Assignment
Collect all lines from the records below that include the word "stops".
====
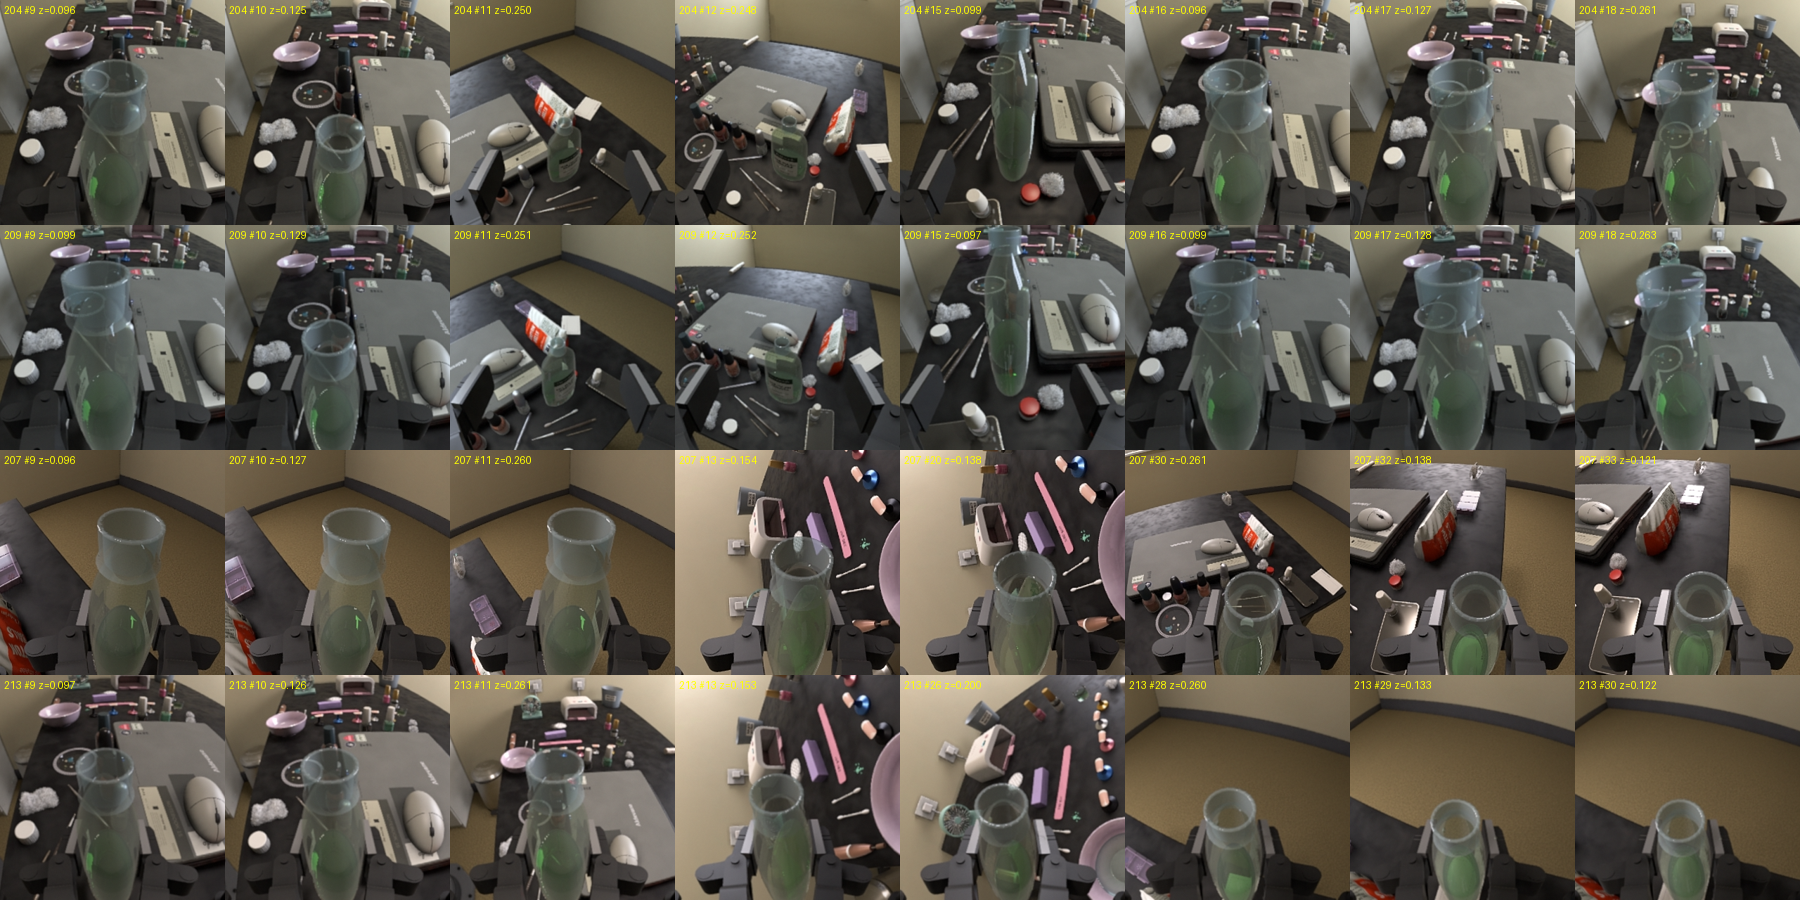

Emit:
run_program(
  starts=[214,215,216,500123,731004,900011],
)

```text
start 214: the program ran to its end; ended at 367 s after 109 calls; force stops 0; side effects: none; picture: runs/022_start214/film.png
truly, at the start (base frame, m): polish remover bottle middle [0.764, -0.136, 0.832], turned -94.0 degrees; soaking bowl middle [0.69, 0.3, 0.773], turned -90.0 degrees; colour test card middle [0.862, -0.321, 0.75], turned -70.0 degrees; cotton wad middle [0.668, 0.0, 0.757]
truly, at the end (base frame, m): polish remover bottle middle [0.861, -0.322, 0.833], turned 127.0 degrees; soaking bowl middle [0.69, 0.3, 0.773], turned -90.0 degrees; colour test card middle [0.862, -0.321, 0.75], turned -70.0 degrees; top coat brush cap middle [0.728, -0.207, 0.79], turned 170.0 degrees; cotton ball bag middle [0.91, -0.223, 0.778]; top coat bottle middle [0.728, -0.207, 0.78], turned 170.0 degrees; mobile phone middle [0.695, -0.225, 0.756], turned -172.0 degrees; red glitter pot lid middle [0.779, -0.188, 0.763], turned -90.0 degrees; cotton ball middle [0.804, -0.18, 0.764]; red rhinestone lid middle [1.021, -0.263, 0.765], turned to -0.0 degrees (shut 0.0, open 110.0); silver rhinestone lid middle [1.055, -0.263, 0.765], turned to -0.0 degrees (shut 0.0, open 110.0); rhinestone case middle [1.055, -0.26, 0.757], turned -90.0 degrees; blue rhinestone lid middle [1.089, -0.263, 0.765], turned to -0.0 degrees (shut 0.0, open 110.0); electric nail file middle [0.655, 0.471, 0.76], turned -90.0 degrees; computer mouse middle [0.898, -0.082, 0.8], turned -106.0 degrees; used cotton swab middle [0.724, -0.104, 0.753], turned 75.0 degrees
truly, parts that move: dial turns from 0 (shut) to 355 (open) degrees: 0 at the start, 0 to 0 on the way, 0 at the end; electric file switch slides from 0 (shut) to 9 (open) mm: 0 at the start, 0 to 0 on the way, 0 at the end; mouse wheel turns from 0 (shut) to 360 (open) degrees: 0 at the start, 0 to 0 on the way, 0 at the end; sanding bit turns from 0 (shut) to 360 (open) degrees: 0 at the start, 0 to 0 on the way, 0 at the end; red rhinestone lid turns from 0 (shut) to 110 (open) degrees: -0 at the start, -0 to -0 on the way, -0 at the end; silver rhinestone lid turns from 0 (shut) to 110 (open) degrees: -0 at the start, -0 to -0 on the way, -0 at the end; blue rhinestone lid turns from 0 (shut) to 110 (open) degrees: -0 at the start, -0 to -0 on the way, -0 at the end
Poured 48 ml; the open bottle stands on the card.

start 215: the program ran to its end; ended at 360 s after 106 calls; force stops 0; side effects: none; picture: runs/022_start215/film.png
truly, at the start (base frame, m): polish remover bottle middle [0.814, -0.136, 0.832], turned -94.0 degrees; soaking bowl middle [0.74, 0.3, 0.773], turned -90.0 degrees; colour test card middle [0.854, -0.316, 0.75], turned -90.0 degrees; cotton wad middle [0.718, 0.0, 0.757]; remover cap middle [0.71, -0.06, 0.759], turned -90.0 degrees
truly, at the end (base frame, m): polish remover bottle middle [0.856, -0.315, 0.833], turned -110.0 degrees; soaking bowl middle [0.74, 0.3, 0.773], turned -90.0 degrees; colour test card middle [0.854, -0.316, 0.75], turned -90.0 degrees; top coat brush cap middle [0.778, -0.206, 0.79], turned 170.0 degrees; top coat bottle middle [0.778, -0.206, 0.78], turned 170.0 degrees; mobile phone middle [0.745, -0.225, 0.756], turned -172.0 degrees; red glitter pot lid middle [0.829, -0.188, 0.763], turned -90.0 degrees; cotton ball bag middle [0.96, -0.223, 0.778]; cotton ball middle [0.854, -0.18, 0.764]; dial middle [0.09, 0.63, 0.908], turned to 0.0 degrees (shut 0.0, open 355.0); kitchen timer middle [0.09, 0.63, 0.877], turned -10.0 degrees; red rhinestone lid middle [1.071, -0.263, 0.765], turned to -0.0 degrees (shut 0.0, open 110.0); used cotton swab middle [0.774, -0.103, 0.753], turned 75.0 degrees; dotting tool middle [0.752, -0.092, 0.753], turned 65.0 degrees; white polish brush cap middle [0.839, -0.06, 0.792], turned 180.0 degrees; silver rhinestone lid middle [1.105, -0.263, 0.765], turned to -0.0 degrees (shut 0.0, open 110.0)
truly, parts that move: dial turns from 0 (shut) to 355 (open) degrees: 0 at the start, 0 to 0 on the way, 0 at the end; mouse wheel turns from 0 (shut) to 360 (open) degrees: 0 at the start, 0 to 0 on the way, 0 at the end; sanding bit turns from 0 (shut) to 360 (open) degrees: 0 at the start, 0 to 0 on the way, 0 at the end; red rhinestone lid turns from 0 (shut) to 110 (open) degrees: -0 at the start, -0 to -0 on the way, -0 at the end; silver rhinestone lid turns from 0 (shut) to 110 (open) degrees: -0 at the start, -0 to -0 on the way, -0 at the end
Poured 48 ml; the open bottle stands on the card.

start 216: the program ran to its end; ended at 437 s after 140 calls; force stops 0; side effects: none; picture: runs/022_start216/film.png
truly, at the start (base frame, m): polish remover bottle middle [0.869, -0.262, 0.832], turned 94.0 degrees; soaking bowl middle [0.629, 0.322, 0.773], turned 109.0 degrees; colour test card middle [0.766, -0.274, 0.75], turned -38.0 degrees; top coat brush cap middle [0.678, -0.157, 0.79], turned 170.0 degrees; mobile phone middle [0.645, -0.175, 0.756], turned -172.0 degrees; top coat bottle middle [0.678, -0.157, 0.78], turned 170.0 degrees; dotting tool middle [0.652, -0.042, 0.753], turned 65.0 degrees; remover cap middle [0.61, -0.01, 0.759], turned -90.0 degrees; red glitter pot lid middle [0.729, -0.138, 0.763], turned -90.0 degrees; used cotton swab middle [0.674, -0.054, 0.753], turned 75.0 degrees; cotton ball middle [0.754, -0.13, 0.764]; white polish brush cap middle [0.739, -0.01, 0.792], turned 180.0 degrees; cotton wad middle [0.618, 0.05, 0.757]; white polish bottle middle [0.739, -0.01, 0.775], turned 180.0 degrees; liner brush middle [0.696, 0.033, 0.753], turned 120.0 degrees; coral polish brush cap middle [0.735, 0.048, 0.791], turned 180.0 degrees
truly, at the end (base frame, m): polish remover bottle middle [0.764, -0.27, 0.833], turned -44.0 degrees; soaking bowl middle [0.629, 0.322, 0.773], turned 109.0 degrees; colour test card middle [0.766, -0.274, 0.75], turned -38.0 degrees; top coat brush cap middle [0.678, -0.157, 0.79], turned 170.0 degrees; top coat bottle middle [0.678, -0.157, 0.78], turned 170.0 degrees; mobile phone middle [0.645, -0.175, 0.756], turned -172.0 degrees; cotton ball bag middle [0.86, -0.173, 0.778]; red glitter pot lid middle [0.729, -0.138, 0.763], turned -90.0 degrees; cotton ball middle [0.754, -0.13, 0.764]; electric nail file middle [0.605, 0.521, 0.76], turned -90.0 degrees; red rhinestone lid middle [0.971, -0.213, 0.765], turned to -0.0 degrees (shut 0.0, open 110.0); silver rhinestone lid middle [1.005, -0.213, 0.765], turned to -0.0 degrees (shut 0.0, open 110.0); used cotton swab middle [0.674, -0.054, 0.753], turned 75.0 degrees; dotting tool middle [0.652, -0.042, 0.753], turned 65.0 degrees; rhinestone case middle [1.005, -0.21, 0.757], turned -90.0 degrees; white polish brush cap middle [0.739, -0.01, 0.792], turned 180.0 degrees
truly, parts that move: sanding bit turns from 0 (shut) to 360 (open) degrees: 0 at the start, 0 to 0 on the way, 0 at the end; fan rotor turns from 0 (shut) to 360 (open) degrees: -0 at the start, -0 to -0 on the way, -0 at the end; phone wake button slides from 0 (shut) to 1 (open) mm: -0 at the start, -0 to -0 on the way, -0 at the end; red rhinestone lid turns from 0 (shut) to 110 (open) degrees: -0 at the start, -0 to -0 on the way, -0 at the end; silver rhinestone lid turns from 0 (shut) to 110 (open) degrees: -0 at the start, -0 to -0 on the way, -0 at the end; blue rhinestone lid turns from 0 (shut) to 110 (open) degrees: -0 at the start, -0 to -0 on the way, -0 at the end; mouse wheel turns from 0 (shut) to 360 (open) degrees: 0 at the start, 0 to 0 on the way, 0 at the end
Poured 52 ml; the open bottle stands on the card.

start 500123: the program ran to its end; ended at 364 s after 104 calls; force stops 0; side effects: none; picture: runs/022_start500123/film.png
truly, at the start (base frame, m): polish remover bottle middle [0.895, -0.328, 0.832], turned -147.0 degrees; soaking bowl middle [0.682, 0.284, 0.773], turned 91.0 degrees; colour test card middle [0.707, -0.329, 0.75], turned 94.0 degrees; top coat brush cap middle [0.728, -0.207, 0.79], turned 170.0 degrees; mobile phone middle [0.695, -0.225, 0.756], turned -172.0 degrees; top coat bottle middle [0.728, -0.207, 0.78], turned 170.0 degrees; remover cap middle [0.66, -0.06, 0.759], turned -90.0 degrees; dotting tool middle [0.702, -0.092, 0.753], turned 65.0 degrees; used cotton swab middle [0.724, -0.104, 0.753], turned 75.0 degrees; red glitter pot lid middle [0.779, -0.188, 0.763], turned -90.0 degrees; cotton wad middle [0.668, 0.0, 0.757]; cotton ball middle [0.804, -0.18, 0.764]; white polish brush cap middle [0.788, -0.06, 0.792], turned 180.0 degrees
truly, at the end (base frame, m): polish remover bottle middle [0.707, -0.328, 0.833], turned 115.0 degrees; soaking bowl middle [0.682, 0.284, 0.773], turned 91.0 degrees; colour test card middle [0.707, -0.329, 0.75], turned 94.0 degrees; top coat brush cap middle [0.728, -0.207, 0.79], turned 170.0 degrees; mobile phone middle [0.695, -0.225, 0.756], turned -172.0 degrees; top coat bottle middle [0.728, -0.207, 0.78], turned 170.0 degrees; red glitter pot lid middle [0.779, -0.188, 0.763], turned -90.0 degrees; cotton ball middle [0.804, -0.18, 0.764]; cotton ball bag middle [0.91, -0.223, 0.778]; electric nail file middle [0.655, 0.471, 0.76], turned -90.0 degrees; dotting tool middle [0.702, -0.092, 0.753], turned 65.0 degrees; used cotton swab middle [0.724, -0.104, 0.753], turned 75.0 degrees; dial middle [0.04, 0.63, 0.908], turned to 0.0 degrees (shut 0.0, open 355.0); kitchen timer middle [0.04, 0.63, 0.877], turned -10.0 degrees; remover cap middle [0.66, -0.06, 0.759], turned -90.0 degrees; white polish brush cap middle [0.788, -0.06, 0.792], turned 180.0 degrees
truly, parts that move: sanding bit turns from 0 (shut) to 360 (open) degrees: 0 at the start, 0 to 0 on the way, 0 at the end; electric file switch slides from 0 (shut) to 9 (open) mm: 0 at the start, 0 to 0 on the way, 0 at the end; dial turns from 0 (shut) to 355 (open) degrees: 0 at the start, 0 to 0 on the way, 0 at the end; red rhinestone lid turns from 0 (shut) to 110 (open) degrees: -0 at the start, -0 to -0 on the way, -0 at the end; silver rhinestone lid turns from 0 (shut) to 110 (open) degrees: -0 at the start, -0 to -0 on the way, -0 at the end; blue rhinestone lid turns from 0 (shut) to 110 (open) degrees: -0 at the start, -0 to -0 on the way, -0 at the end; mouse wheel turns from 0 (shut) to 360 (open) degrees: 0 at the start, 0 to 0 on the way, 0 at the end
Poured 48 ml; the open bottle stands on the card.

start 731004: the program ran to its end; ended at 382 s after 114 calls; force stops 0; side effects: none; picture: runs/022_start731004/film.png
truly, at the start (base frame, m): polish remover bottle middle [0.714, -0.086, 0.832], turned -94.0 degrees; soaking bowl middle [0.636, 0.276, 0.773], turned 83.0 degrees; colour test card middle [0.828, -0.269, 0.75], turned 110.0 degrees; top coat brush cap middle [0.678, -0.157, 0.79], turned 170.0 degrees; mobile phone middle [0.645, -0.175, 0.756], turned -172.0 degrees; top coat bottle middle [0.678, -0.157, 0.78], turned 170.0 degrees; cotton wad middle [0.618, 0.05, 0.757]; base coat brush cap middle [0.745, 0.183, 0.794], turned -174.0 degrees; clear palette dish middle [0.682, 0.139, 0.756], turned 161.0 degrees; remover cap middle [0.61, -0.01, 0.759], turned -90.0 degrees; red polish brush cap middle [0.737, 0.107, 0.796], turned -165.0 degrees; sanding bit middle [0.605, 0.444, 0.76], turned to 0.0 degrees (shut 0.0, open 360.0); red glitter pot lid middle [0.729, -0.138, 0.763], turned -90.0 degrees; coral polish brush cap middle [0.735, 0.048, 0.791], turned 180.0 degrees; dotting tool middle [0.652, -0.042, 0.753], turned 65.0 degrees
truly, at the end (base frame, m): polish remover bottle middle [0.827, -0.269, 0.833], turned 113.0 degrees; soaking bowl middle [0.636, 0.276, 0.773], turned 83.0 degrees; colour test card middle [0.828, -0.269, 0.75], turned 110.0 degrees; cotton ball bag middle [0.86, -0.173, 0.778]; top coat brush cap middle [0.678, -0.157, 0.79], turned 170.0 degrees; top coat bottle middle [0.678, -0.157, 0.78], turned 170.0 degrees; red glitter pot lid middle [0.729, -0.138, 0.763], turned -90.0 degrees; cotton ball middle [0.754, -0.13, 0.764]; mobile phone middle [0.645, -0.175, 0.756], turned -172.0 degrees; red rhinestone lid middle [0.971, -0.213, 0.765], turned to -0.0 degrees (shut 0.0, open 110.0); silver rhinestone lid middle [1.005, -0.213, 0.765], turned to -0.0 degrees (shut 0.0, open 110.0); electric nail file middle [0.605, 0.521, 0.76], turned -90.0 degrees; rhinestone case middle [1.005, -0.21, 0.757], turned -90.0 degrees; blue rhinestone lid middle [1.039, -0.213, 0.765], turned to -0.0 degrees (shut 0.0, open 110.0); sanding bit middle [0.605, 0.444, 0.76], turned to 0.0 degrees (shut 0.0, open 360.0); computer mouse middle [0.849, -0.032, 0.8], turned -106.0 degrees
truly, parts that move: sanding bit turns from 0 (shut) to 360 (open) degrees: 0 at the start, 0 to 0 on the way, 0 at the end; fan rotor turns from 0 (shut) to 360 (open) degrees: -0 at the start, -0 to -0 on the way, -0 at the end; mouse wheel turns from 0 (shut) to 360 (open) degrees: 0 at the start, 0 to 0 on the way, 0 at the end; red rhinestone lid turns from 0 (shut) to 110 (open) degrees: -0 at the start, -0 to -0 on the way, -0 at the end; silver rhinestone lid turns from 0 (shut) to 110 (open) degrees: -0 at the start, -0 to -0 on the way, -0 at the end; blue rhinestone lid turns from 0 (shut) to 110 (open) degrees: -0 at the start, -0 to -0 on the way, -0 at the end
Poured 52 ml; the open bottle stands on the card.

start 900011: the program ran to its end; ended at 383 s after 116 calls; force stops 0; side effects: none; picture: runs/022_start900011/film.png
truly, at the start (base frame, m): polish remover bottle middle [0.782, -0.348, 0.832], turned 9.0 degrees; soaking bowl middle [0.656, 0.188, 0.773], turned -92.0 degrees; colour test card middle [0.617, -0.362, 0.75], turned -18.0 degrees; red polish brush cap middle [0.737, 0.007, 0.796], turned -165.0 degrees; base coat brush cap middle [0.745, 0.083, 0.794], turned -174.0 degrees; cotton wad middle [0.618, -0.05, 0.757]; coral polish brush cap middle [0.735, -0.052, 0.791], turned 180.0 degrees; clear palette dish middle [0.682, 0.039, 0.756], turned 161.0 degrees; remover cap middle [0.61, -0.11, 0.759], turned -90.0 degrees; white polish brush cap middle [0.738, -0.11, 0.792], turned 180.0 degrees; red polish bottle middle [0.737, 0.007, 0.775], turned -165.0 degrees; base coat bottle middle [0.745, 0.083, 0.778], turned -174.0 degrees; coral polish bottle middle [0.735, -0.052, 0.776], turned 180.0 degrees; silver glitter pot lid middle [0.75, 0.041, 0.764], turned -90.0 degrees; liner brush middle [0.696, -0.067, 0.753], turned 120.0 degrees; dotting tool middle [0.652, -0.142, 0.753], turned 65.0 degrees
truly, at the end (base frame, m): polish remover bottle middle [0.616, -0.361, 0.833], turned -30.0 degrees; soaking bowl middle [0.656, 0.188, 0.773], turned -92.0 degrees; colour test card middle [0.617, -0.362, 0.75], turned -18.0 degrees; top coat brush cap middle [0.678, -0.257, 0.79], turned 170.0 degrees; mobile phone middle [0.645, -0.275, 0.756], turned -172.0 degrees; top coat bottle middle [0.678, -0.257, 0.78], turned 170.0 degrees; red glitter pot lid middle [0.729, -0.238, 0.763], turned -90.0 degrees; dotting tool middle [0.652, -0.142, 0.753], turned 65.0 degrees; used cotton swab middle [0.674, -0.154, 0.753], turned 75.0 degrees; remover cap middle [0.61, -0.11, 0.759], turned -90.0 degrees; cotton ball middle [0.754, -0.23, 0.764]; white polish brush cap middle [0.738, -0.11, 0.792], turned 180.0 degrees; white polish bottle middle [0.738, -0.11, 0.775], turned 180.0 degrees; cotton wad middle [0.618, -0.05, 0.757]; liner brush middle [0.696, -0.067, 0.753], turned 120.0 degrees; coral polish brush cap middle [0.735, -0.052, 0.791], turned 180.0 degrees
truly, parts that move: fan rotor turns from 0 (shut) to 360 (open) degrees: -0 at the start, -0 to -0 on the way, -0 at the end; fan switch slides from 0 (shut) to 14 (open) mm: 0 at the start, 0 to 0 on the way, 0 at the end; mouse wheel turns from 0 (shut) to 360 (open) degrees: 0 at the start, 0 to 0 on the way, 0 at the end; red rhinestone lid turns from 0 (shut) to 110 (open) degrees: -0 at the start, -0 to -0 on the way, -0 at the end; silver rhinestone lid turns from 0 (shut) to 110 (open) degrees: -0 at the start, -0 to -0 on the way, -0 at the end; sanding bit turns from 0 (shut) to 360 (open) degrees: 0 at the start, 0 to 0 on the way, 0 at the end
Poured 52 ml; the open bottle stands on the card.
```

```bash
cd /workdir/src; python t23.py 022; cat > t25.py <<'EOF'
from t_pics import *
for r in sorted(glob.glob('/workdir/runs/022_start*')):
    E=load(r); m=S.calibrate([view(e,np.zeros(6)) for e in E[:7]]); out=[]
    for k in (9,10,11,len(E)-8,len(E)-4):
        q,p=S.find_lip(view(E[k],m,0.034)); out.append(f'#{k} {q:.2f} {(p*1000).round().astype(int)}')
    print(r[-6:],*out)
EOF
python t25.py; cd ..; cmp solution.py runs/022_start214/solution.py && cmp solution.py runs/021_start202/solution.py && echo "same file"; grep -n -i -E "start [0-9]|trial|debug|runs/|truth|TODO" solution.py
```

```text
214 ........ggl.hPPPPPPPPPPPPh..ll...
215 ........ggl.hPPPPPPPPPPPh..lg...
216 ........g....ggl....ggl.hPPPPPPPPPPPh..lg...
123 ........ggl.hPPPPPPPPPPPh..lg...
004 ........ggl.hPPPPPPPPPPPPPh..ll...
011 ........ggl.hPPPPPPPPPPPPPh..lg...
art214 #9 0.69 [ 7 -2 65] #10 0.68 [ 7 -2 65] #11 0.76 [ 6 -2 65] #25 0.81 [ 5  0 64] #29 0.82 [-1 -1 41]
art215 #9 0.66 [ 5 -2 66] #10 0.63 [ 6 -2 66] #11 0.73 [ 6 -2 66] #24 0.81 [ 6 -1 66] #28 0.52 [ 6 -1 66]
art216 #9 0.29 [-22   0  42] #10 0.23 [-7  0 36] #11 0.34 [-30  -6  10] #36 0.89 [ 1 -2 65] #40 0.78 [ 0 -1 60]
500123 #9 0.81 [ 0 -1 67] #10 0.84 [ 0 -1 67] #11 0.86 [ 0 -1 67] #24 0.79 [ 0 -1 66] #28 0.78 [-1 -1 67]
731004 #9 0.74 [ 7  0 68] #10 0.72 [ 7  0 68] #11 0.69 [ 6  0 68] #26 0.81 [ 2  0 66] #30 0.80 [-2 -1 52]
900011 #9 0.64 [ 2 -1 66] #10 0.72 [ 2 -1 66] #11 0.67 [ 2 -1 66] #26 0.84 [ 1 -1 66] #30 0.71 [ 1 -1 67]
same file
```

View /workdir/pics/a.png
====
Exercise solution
start 214: the program ran to its end; ended at 367 s after 109 calls; force stops 0; side effects: none; picture: runs/022_start214/film.png
start 215: the program ran to its end; ended at 360 s after 106 calls; force stops 0; side effects: none; picture: runs/022_start215/film.png
start 216: the program ran to its end; ended at 437 s after 140 calls; force stops 0; side effects: none; picture: runs/022_start216/film.png
start 500123: the program ran to its end; ended at 364 s after 104 calls; force stops 0; side effects: none; picture: runs/022_start500123/film.png
start 731004: the program ran to its end; ended at 382 s after 114 calls; force stops 0; side effects: none; picture: runs/022_start731004/film.png
start 900011: the program ran to its end; ended at 383 s after 116 calls; force stops 0; side effects: none; picture: runs/022_start900011/film.png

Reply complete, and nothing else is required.